The two schools played each other 24 times between 1894 and 1934, before the Cy–Hawk Trophy was established in 1977. The series halted after 1934 after Iowa head coach (and athletic director) Ossie Solem would not return calls to reschedule the rivalry; after more than four decades, the series was restarted in 1977. Of the 72 games in the series through 2025, 42 were played in Iowa City and 30 in Ames.

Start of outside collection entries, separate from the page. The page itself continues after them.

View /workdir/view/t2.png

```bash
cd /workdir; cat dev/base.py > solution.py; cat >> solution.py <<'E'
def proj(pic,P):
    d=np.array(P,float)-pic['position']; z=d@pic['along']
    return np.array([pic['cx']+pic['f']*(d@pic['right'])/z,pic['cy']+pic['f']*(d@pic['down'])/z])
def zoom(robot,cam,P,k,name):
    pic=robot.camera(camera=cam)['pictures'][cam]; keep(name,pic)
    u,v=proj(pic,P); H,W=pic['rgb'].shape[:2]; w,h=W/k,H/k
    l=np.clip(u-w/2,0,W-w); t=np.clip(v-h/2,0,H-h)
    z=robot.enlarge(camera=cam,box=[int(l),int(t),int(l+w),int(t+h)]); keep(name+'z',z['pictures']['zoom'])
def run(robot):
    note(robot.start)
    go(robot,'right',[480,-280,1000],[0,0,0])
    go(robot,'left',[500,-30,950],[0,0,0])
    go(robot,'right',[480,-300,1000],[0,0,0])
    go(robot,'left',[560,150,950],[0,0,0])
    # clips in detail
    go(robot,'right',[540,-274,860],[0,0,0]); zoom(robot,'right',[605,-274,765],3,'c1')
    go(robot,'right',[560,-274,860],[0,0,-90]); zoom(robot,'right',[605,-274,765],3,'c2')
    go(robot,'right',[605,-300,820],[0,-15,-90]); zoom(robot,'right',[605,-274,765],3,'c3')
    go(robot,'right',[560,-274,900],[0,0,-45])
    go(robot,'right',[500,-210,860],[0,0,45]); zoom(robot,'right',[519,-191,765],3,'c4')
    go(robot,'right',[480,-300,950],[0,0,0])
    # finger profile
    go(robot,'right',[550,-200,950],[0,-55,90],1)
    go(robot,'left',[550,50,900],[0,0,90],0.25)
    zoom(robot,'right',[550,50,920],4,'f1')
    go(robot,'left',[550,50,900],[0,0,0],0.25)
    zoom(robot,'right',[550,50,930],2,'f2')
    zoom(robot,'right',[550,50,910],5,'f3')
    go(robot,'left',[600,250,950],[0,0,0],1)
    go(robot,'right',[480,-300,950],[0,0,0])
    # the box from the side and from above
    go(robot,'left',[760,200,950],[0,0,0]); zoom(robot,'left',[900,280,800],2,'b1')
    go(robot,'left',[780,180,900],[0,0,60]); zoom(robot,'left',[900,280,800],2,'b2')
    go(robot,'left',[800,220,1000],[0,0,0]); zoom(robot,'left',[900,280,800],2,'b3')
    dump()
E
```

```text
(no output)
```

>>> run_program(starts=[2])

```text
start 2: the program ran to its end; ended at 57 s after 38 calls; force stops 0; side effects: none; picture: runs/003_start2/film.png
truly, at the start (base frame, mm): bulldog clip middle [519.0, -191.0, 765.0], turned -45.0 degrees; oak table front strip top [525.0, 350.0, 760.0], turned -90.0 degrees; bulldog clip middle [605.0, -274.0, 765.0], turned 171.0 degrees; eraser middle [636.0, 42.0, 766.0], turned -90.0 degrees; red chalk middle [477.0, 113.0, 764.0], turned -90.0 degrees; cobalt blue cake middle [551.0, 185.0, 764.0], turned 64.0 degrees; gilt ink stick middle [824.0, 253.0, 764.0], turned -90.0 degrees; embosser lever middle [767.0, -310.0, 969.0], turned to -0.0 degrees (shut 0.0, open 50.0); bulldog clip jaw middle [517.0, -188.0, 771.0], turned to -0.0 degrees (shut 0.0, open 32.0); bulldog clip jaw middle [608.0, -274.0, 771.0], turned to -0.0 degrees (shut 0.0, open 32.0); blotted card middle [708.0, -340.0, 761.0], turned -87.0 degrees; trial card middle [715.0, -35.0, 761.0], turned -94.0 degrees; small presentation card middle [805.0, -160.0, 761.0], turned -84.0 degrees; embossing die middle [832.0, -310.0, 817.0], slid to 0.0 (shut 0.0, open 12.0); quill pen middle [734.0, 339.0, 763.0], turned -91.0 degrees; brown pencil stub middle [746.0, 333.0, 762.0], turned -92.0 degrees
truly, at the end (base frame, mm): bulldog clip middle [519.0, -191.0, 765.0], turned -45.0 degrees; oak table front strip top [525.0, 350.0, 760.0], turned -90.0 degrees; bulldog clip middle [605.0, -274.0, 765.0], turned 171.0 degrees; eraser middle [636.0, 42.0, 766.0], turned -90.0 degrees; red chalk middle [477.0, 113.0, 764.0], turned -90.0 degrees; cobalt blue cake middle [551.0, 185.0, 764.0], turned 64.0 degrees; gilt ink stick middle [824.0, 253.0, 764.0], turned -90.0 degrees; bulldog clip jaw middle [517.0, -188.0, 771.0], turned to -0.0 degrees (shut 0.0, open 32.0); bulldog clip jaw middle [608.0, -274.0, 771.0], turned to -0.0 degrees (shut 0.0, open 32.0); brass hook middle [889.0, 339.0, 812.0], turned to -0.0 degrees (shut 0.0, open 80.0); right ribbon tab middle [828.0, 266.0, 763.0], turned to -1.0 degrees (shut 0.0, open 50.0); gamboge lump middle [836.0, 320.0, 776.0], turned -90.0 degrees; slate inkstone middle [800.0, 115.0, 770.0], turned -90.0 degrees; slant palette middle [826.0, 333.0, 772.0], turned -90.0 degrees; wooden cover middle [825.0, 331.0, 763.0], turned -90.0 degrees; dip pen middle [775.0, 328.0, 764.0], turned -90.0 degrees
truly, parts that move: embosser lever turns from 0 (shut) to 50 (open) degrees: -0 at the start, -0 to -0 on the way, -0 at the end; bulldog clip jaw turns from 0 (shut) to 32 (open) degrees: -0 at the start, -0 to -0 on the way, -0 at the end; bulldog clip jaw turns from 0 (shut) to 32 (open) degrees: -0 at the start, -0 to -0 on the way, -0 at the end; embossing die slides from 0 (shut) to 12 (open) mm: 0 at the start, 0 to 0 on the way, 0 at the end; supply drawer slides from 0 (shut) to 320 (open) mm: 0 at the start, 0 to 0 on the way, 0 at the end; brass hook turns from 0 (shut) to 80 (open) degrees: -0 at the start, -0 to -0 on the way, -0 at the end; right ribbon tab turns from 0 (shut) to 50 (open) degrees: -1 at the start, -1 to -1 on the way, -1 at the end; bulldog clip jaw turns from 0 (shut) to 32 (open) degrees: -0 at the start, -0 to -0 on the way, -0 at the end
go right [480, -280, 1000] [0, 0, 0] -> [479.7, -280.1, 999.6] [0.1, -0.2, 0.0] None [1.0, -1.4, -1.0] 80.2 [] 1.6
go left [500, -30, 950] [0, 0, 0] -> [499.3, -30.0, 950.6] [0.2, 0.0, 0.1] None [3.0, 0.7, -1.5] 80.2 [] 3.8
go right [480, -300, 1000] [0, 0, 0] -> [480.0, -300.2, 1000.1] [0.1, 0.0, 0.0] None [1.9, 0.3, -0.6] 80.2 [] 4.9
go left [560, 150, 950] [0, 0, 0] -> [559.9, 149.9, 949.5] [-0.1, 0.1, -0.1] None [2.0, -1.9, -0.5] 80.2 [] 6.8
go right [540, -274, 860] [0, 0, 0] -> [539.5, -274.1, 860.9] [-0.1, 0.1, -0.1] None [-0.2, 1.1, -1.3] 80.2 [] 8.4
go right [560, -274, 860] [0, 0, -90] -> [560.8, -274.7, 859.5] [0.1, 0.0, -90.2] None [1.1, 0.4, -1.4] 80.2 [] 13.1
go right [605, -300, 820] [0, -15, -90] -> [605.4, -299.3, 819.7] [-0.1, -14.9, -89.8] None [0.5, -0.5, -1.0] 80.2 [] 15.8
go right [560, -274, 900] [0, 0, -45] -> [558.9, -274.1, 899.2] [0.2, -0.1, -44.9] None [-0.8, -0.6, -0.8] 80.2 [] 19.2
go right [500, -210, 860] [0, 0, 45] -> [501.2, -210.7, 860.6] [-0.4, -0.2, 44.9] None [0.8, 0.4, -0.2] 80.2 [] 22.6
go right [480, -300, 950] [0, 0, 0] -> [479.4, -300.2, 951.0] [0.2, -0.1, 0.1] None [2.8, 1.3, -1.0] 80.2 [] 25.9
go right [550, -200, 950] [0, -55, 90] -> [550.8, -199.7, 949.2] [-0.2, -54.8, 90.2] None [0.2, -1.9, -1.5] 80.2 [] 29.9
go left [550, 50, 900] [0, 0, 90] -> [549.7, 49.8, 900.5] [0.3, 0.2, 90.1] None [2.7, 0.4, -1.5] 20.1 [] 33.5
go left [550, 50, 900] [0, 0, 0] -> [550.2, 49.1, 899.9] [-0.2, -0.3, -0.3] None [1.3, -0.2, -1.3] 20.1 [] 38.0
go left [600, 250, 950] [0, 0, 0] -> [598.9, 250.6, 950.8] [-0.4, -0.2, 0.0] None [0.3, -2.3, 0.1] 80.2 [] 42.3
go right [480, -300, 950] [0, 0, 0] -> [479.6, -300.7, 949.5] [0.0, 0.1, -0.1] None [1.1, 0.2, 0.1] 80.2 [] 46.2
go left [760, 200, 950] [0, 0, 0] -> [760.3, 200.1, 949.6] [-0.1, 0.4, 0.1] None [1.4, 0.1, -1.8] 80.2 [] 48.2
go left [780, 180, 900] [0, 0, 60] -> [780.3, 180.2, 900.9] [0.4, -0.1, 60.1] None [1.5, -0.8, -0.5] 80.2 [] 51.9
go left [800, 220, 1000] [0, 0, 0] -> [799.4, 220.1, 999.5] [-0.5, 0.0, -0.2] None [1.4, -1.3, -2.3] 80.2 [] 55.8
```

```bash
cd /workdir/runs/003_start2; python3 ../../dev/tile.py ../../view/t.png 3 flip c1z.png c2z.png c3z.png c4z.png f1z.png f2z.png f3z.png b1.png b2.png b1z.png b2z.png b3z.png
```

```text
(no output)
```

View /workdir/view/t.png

Games in the series are often decided by less than seven points, regardless of the pregame ranking of the teams. The game was canceled in 2020 due to the COVID-19 pandemic, marking the first time since 1976 that the rivalry was not played.

The 2019 game featured an appearance by ESPN College GameDay, the first time Iowa State had hosted the program. GameDay returned for the 2021 edition, which was the first time the rivalry feature both teams ranked in the AP Top 10. The 2025 game played in Ames was highlighted by a visit from FOX with their Big Noon Kickoff.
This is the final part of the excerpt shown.